И девушки переставали встречаться с ним.
Это было обидно, неприятно… потом обернулось трагедией.
Ее звали Мэй-Хоа. Гаваянка родом, она покинула цветочные сады Гонолулу ради страны сурового подвига: после школы отправилась в Антарктиду. Но материк воющих вьюг устрашил ее. Она боялась пурги, боялась морозов, боялась трещин, засыпанных снегом. Стыдясь Своей слабости, плакала по ночам — завидовала товарищам, без боязни выходившим на работу. И каким же героем показался ей Гхор, прилетевший показывать, как надо раскалывать ледники.
Ей дышать было трудно, не то что льды колоть.
Вскоре, как и другие девушки, Мэй-Хоа разобралась в слабостях Гхора. Оказалось, что герой льдов в частной жизни беспомощен и малоинтересен. Но это не оттолкнуло ее. Она загорелась честолюбивым желанием перевоспитать своего друга, сформировать его манеры, вкусы и чувства. Чувства, как полагается, она считала главнейшим в жизни и начала с умения красиво и благородно любить. Воспитание пошло быстро, успешно, и женитьба состоялась раньше, чем молодые люди поняли, что жить им вместе невозможно.
Они любили друг друга, но любили требовательно, и каждый хотел командовать. Мэй-Хоа желала, чтобы неуклюжий медведь гор стал бы ручным, послушно и робко угадывал бы ее желания, занимался тем, что она считала важным для человека, а она считала важным искусство: стихи, пение, танцы.

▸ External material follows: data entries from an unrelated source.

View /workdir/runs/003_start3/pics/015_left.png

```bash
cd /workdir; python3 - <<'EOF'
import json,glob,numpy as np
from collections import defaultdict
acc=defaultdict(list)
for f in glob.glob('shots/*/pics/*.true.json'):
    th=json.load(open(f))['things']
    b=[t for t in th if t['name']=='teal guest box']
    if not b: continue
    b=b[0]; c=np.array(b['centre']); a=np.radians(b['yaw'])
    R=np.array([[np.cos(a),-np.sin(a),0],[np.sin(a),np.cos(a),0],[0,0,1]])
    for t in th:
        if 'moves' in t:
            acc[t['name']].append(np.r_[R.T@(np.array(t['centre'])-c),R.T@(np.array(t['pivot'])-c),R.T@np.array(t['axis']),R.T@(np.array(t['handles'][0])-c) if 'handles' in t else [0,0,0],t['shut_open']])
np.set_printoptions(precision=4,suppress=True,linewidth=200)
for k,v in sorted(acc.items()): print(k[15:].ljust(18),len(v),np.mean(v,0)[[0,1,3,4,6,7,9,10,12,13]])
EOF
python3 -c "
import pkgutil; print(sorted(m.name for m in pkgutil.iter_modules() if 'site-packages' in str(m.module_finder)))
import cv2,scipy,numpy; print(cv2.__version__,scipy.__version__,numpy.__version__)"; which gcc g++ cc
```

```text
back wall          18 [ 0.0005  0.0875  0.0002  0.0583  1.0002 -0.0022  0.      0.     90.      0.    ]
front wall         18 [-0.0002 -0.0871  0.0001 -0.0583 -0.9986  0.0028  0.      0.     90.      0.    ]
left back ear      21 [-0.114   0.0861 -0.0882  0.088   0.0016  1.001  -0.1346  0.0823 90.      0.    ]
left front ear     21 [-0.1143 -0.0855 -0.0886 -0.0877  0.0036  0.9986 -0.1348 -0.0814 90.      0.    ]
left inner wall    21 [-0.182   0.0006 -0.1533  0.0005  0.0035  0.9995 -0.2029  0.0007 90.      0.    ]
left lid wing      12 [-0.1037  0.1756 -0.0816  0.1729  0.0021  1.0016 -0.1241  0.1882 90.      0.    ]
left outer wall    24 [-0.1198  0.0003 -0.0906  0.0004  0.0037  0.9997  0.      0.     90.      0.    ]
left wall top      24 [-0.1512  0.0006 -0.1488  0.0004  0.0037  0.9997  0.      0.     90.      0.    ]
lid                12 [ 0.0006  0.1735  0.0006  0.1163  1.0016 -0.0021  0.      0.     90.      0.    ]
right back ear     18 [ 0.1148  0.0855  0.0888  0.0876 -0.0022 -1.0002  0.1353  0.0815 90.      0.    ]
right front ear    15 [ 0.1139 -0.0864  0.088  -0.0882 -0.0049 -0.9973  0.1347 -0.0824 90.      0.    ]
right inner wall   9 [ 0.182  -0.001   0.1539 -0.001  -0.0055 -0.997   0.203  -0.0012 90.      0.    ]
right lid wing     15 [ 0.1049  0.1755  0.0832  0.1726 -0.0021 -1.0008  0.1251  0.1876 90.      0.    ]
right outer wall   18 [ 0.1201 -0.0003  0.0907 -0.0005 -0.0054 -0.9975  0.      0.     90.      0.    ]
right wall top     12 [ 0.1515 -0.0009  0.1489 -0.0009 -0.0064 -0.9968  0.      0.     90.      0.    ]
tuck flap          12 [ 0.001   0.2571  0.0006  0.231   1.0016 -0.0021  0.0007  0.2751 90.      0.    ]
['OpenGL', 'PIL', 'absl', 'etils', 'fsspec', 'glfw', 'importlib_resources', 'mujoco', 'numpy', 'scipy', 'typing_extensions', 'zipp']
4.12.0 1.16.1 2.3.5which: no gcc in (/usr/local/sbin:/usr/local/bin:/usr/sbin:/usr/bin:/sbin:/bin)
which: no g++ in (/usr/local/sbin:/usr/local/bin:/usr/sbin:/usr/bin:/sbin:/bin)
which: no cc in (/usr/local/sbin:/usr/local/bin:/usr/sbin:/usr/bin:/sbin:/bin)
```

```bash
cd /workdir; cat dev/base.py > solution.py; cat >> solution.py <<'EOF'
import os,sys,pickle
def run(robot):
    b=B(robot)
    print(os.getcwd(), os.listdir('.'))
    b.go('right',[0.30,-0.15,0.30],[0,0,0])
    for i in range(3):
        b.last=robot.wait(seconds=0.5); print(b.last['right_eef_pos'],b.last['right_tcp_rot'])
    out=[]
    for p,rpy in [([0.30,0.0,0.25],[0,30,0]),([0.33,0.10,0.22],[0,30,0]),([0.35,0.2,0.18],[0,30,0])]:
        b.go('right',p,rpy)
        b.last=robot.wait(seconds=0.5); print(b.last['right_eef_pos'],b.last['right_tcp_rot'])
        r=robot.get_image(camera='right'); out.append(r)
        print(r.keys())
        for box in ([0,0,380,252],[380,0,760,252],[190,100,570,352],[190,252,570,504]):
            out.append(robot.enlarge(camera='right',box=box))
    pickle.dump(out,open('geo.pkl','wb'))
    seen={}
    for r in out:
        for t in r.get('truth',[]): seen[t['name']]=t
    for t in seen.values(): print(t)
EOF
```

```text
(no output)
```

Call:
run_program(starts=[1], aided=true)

Он же хотел и дома быть героем, ждал, что жена загладит обиды, нанесенные предшественницами, хотел, чтобы она его ценила и непрестанно восхищалась, подбадривая: «Ты, Гхор, большой человек, ты велик в главном, а пробелы твои не главное: то, что ты не умеешь, нужно только сереньким людям!»
Трудный характер приготовила Гхору любящая мать.
Не могут два шофера править одной машиной. Споры перешли в ссоры, ссоры привели к разрыву. Супруги любили друг друга, потому расставались с обидами, слезами, со взаимными упреками и негодованием. Любили, но не ужились.
Окончательный разрыв произошел из-за отпуска. Мэй-Хоа мечтала о кругосветном путешествии, требовала, чтобы Гхор накопил часы и взял отпуск на полгода. Накопить-то часы нетрудно было здоровому человеку. Ведь рабочий день продолжался четыре часа, вполне можно было добавлять часа два-три при желании. Но Гхор вовсе не хотел полгода ходить за женой по выставкам, разглядывать древние картины и новые платья, выслушивать восторги спутницы и кивать зевая. Он предпочитал проводить свободное время в мастерской. В голове у него уже складывался проект тонкой атомной резки — регулятор «атомного литья», применяя слова Ксана.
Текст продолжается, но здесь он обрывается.